The Province identified some achievements that improved management of theft and corruption. These achievements included, launch of an anti-fraud awareness DVD which provided clear fraud reporting guidelines and details of the National Anti-Corruption Hotline; Visible Anti-Corruption poster campaign launched in all provincial buildings; Furthermore, risk management units were established in all departments to increase awareness of fraud risk, and to report such accordingly. PT reported that these measures h eightened fraud risk awareness and helped reduce year on year fraud risk incidents and losses.

2.4 Mpumalanga

2.4.1 Provincial Revenue

Mpumalanga Province received a total adjusted budget of R29.967 billion during the 2011/12 financial year. The bulk of the provincial budget was allocated to the provincial departments of Education and Health, which received R13.2 billion and R7.548 billion, respectively.
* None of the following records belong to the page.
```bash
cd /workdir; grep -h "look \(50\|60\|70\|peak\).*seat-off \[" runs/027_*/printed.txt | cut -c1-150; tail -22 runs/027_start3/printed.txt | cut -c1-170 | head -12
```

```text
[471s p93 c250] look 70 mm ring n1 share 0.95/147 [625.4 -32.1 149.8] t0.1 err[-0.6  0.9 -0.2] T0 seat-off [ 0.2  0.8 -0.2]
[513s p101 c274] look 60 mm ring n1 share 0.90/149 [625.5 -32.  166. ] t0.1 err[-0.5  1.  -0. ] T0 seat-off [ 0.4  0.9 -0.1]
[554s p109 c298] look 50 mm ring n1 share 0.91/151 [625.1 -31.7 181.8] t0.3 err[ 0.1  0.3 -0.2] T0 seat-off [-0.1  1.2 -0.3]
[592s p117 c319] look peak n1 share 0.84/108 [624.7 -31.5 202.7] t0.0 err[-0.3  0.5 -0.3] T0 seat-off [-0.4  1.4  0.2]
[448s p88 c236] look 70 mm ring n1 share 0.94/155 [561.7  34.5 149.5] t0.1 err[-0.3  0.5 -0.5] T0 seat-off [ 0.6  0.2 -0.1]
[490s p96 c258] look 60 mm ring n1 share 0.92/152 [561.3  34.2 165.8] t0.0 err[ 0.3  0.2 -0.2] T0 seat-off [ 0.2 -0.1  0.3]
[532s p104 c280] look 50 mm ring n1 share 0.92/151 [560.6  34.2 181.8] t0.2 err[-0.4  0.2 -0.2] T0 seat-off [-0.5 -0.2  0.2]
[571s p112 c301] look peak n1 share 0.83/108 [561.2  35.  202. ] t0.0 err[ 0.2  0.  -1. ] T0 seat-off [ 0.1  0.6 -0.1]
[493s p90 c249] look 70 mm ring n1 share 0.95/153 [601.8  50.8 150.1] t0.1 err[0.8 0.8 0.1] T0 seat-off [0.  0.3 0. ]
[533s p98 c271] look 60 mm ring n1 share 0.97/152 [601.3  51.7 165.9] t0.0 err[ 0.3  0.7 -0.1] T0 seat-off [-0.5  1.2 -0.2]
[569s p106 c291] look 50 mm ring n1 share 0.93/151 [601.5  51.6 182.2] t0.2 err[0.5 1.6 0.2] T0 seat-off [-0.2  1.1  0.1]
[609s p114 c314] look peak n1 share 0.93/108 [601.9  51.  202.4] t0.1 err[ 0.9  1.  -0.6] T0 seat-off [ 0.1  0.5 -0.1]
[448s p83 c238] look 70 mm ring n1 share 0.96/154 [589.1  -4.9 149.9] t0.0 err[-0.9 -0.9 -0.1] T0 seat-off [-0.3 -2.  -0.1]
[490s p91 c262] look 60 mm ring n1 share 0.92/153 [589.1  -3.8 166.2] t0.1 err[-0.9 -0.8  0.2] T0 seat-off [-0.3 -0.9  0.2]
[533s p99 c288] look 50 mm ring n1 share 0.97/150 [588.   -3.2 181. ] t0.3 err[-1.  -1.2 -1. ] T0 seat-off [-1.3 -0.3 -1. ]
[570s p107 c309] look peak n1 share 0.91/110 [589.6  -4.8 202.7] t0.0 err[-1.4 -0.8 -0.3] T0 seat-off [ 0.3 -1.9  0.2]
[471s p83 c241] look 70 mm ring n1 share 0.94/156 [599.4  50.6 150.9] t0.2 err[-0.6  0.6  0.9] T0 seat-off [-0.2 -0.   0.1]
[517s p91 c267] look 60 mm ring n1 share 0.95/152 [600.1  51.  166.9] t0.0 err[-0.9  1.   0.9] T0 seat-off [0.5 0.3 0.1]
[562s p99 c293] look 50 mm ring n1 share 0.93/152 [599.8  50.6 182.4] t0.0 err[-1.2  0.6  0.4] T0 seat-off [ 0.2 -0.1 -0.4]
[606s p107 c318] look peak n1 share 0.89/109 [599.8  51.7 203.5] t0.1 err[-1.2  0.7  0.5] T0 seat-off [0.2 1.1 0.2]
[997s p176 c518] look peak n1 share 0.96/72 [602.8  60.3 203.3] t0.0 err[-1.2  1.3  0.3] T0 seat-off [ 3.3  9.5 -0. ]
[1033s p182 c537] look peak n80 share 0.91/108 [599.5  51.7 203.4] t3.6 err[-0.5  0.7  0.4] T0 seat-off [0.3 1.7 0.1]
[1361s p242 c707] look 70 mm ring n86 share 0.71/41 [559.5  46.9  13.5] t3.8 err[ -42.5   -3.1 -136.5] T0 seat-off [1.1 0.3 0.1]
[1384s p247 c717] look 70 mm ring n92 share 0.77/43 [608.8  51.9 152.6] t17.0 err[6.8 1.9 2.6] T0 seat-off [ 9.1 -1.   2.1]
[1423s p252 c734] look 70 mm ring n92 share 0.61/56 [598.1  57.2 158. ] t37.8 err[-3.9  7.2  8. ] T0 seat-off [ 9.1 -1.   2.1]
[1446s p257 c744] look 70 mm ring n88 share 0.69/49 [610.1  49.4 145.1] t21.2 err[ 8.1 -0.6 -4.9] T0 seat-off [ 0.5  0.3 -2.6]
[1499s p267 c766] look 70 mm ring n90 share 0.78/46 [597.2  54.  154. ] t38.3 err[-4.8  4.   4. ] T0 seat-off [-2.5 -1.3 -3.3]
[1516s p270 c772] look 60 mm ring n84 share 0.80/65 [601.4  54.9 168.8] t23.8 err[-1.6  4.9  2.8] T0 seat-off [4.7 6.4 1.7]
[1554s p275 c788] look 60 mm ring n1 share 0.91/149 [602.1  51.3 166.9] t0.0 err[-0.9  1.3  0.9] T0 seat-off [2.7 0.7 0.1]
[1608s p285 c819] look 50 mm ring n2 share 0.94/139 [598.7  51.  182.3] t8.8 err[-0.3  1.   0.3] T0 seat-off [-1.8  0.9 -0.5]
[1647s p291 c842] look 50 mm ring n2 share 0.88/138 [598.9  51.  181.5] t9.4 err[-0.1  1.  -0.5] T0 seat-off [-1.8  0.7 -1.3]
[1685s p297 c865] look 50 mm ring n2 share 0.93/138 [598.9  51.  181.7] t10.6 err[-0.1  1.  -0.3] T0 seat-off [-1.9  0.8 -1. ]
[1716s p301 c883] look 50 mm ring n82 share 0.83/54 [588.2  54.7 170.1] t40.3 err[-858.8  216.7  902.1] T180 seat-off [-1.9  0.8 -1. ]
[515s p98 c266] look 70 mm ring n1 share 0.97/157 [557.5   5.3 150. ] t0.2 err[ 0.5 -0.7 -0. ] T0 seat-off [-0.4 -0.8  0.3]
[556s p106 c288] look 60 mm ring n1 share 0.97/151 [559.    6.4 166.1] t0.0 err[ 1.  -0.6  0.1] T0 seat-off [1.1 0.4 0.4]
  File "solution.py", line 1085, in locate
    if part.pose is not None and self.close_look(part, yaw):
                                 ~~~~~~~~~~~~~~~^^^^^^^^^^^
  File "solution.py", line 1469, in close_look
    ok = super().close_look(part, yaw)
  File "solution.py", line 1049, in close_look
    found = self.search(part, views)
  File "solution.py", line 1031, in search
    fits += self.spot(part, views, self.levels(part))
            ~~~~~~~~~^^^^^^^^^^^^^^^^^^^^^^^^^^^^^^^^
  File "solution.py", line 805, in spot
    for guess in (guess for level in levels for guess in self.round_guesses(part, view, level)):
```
2.4.2 Provincial Expenditure

At the end of the financial year the Province managed to spend 98.1 per cent of the allocated budget. Most of the departments spent above the average spending of the Province except for the Department of Health and the Provincial Legislature, which spent 95.7 percent and 91.9 percent, respectively.

The Department of Social Services recorded 97.7 per cent (R21.206 billion) expenditure while non-social services spent R8.186 billion or 99.1 per cent of its adjusted budget of R8.257 billion. None of the departments recorded over-expenditure.

In terms of economic classification the Province reported that it has spent R17.004 billion on CoE; R5.930 billion on goods and services; and R2.709 billion on payments for capital assets.

The Province has an annual budget of R30.968 billion for the 2012/13 financial year. As per the trend, the bulk of the budget is allocated to the departments of Education and Health, which received R13.983 billion and R7.544 billion, respectively. The Province is projecting an overspending of R55.693 million by the end of the financial year. The over expenditure is mainly attributed by Non-Social services departments. However, significant overspending has been recorded in the departments of Agriculture, rural development and land administration and DEDAT, which project to overspend by R34.378 million and R19.792 million, respectively.

At the end of the first quarter, the Province managed to spend 22.9 per cent of its total budget. Most of provincial departments spent almost 20 per cent except for Social Development which spent 16.9 per cent and Culture, Sport and Recreation having spent only 15.8 per cent. Education has spent 25.2 per cent while Health has spent 20 per cent.

CoE spending stood at R4.294 billion or 23.0 per cent of the allocated budget and the Province projected to overspend in this component of the budget by R970 000. With respect to goods and services, the Province has spent R1.344 billion or 22.2 per cent. On Transfers and subsidies the province has spent R1.019 billion of the allocated R3.759 billion which is 27.1 per cent of the allocated budget. A significant under-expenditure was on payment for capital assets which was at 17.4 per cent of the allocated R2.521 billion.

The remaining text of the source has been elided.